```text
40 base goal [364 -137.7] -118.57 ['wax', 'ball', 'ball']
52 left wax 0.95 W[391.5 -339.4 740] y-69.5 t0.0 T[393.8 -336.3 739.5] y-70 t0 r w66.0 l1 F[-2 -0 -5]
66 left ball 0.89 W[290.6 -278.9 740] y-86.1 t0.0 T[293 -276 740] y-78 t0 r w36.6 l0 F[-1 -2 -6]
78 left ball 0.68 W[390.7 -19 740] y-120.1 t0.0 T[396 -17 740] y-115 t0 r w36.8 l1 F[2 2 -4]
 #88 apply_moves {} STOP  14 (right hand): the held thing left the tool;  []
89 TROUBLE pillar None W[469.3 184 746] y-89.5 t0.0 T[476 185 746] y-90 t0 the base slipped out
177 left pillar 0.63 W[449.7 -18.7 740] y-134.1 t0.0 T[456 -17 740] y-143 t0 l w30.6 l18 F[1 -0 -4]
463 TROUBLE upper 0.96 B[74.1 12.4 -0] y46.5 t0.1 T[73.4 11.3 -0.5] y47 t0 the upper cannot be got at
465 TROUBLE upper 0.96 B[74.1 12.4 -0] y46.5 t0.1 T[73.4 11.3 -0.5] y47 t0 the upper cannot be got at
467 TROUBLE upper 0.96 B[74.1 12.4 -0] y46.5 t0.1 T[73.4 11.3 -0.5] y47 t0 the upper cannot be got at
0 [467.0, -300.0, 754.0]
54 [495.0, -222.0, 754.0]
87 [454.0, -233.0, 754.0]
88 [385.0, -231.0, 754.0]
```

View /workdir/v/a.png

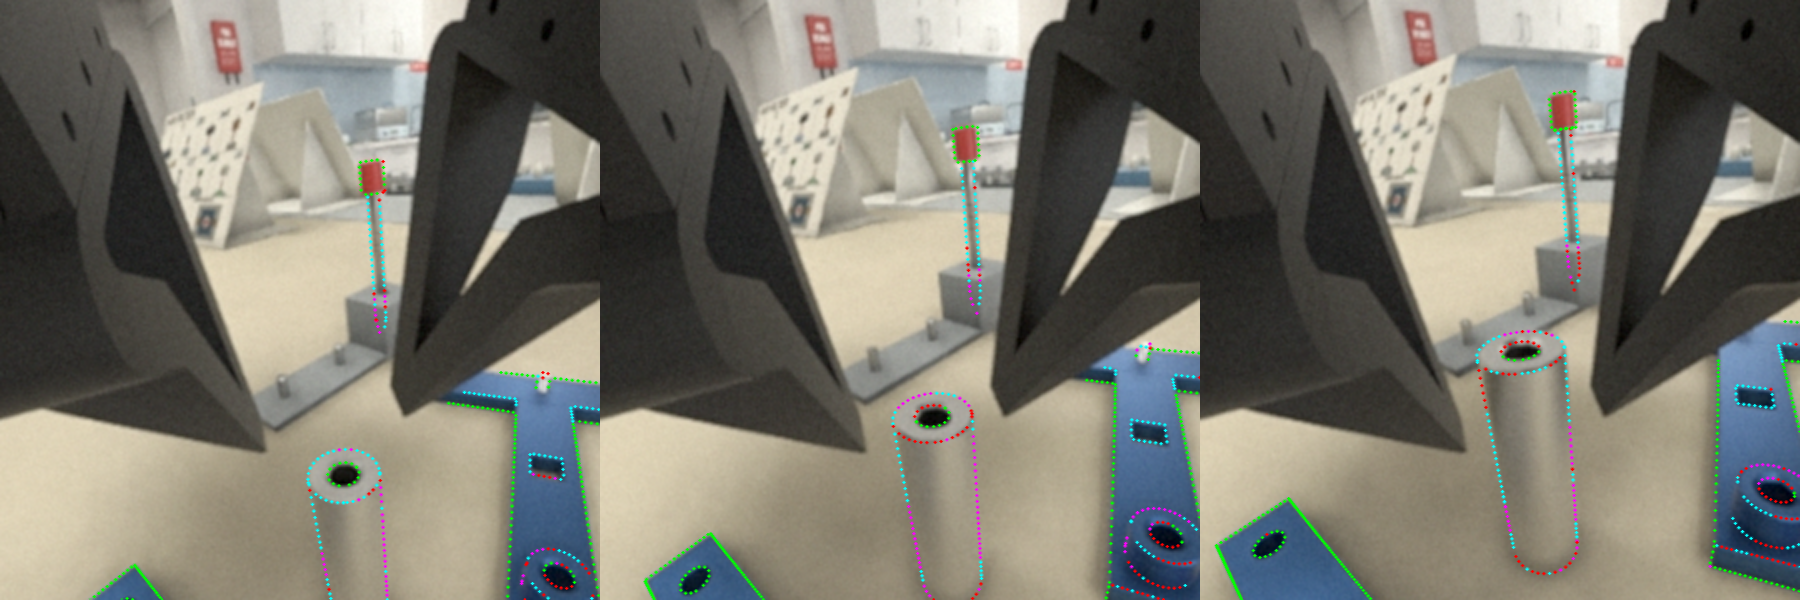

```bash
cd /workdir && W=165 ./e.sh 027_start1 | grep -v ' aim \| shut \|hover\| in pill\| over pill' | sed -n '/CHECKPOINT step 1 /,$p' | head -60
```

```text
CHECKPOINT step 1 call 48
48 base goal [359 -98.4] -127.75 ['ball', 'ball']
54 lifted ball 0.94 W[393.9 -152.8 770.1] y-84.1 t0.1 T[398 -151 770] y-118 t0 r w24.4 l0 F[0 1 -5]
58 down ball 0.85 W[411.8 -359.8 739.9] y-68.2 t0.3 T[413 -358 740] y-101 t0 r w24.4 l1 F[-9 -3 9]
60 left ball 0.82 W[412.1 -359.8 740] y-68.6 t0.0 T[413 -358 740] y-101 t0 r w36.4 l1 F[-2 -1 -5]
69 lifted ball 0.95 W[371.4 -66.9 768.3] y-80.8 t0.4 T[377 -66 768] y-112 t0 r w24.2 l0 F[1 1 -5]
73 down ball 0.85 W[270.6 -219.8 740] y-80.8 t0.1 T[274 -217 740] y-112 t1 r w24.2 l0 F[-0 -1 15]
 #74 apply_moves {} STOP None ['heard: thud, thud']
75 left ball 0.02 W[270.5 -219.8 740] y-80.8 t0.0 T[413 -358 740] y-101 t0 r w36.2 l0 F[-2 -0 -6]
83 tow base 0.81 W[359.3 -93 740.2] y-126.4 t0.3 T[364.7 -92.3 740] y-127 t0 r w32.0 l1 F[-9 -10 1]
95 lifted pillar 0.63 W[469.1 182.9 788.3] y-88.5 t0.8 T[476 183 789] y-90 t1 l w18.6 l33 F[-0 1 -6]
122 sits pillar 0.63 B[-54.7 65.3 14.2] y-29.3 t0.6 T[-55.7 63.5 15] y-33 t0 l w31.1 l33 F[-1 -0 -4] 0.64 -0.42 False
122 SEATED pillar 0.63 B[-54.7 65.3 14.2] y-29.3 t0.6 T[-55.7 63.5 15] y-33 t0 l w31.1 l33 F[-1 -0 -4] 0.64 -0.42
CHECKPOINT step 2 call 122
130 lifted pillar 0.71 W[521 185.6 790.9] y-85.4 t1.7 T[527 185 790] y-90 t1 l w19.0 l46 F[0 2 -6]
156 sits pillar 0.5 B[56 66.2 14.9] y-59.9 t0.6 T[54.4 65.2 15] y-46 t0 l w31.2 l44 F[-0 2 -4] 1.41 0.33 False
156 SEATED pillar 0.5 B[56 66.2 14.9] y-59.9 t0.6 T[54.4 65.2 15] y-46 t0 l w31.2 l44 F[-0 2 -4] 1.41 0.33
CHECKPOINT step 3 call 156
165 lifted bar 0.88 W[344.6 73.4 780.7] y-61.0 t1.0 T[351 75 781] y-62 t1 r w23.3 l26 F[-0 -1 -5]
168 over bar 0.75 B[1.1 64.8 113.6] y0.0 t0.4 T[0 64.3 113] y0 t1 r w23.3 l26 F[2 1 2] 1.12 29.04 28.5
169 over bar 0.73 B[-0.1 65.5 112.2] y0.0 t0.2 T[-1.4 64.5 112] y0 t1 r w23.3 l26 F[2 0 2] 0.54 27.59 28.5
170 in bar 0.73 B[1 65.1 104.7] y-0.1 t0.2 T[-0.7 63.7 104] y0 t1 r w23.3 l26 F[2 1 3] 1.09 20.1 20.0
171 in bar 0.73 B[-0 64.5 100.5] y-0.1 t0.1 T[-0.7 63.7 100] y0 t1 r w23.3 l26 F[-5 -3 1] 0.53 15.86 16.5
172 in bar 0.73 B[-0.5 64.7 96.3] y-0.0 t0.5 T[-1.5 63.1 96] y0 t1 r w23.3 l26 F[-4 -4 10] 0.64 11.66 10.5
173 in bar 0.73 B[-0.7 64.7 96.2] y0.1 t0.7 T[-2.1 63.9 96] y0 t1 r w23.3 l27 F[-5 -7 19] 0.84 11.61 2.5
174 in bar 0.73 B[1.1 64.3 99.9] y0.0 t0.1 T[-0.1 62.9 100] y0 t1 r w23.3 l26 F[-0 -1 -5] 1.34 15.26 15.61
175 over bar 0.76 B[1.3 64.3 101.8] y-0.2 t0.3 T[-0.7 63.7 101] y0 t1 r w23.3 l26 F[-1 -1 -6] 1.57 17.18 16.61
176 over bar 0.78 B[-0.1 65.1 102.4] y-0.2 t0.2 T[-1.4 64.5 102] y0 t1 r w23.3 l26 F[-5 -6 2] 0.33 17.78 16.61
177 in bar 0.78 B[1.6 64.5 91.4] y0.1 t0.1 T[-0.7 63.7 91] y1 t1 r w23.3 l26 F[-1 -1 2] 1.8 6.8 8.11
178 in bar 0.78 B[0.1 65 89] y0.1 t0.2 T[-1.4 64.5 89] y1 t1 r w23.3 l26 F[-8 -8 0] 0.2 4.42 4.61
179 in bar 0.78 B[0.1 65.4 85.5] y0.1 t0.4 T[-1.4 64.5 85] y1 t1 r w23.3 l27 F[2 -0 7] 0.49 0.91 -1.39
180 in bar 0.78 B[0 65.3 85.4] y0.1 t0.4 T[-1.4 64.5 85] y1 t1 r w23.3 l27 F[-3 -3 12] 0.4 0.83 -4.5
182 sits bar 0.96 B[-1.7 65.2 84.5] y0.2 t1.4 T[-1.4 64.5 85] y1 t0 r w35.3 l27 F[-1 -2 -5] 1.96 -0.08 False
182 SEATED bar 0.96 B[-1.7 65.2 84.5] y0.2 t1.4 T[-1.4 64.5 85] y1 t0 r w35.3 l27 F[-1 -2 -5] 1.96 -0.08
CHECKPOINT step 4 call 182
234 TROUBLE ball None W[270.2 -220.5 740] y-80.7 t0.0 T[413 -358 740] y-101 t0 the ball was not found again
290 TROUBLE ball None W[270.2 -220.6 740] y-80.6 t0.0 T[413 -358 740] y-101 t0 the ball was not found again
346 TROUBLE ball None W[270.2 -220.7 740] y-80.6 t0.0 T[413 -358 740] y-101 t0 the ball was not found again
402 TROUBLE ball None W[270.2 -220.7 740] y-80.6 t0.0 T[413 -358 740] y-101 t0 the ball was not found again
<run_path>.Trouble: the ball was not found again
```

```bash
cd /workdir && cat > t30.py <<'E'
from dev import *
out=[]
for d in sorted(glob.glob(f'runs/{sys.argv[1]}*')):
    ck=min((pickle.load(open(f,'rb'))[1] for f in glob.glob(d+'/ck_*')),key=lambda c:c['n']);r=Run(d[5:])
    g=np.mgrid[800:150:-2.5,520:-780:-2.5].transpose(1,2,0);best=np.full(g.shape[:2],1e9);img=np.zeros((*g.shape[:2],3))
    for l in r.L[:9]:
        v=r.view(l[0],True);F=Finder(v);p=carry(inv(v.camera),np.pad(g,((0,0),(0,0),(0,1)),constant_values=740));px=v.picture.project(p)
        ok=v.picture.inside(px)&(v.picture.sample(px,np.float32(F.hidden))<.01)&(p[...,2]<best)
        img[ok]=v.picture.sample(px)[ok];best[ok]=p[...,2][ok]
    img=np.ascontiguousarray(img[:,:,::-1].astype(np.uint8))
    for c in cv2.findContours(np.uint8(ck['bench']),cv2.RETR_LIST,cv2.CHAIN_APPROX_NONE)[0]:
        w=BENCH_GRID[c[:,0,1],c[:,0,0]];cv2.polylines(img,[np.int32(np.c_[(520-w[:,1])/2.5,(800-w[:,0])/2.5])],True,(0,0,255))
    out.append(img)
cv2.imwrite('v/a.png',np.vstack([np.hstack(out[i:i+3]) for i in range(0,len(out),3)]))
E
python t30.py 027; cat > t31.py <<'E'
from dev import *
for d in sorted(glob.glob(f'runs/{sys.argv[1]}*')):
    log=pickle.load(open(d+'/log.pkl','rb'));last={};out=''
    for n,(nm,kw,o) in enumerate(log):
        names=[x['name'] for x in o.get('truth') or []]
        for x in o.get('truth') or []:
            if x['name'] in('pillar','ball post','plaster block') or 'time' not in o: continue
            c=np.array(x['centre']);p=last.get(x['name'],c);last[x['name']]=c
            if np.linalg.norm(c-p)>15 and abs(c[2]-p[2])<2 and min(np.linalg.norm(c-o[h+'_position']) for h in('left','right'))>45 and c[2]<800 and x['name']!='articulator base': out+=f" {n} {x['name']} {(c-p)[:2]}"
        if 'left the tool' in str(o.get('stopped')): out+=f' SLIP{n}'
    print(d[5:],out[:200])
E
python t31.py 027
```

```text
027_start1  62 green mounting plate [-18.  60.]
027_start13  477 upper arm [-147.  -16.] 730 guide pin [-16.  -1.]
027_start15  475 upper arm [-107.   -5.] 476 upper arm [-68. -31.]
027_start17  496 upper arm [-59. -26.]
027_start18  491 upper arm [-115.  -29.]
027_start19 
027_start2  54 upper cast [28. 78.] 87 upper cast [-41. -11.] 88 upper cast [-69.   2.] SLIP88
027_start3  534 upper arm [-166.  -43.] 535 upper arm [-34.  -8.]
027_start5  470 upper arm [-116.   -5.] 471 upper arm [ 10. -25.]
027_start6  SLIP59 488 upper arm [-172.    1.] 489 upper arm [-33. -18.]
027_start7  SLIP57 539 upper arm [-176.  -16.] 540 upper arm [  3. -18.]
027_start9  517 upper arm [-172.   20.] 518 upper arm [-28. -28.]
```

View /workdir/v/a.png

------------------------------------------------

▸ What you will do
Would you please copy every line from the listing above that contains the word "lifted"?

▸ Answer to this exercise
54 lifted ball 0.94 W[393.9 -152.8 770.1] y-84.1 t0.1 T[398 -151 770] y-118 t0 r w24.4 l0 F[0 1 -5]
69 lifted ball 0.95 W[371.4 -66.9 768.3] y-80.8 t0.4 T[377 -66 768] y-112 t0 r w24.2 l0 F[1 1 -5]
95 lifted pillar 0.63 W[469.1 182.9 788.3] y-88.5 t0.8 T[476 183 789] y-90 t1 l w18.6 l33 F[-0 1 -6]
130 lifted pillar 0.71 W[521 185.6 790.9] y-85.4 t1.7 T[527 185 790] y-90 t1 l w19.0 l46 F[0 2 -6]
165 lifted bar 0.88 W[344.6 73.4 780.7] y-61.0 t1.0 T[351 75 781] y-62 t1 r w23.3 l26 F[-0 -1 -5]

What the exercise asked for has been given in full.